Jail staff didn't test Icedo for two weeks after he first reported symptoms, he said. The test came back positive for the novel coronavirus.

The events that happened after he first started feeling sick, as related by Icedo, are a harrowing glimpse into the unsafe conditions inside Maricopa County jails amidst the COVID-19 pandemic, and how local jails are handling it.

Icedo wasn't in jail for anything serious: He was convicted last year after he pleaded guilty to felony drug possession after an officer found marijuana wax on him during a traffic stop in 2018. With a few prior convictions on his record, including theft and possession of marijuana for sale, a judge slapped Icedo with a nine-month sentence for the substance, which is legal for adults in several states.

Icedo's account aligns with allegations made in a class-action lawsuit filed last month by the American Civil Liberties Union of Arizona against Maricopa County and Sheriff Paul Penzone, alleging that jail staff members are failing to property test inmates for COVID-19, protect inmates who are vulnerable to the disease, ensure proper social distancing inside the facilities, or provide sufficient sanitation supplies and personal protective equipment. In interviews with Phoenix New Times, Maricopa County jail employees backed up the veracity of the ACLU's allegations and criticized the Sheriff's Office for a haphazard response to the pandemic.

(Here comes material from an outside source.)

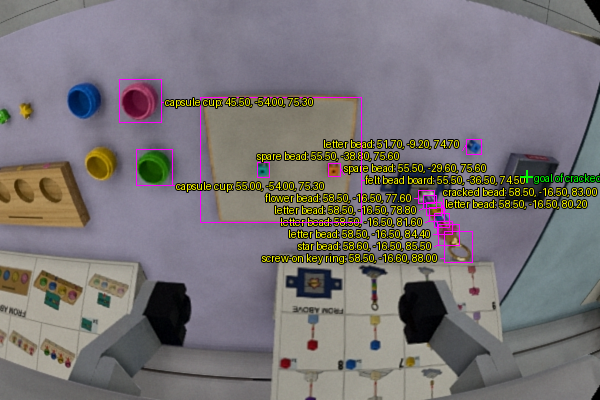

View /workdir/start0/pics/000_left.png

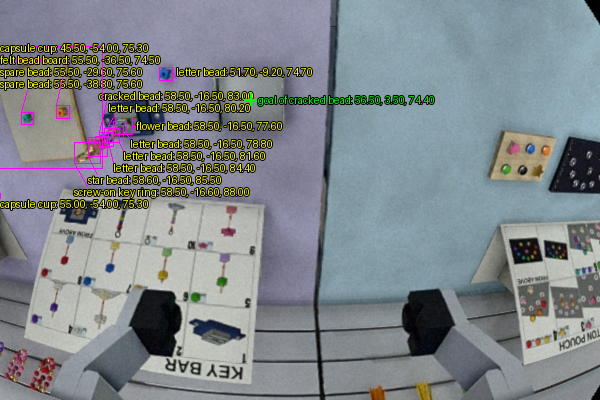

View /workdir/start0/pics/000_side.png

As of July 8, 939 inmates out of the estimated 4,500 people in Maricopa County's five-jail system have tested positive for COVID-19, and there are 278 active cases in custody, according to county data. This is a significant surge from early June, when around 200 total inmates had tested positive. In less than two weeks, the number of COVID-19 cases in the jails jumped from six to 313, according to the ACLU lawsuit.

"I would say 90 percent of it was very accurate," said a long-time correctional officer at the 4th Avenue Jail in downtown Phoenix, referencing the lawsuit. (The officer requested anonymity out of fear of retaliation from his employer.) "A lot of what the CDC is recommending, we’re not following it. It’s kind of 'come in to work and make up stuff as we go.'"

In an email to New Times, Sheriff's Office spokeswoman Norma Gutierrez-Deorta declined to comment on the ACLU lawsuit and how it might relate to with Icedo's experience, citing "pending litigation."

"We will not comment on hearsay," she said.

Test and Isolation

When Icedo was housed at Durango Jail and starting to feel sick roughly a month ago, he asked for help and submitted a formal written request for medical attention. A nurse finally took his temperature and gave him ibuprofen, but that was it. He wasn't tested for COVID-19, and he remained in his crowded pod, where he and dozens of other inmates slept side-by-side in bunks and shared limited sinks, toilets, and drinking fountains in an open-air setting. (Correctional officers had previously started handing out masks to inmates, but the guards themselves weren't wearing them at the time, Icedo said.)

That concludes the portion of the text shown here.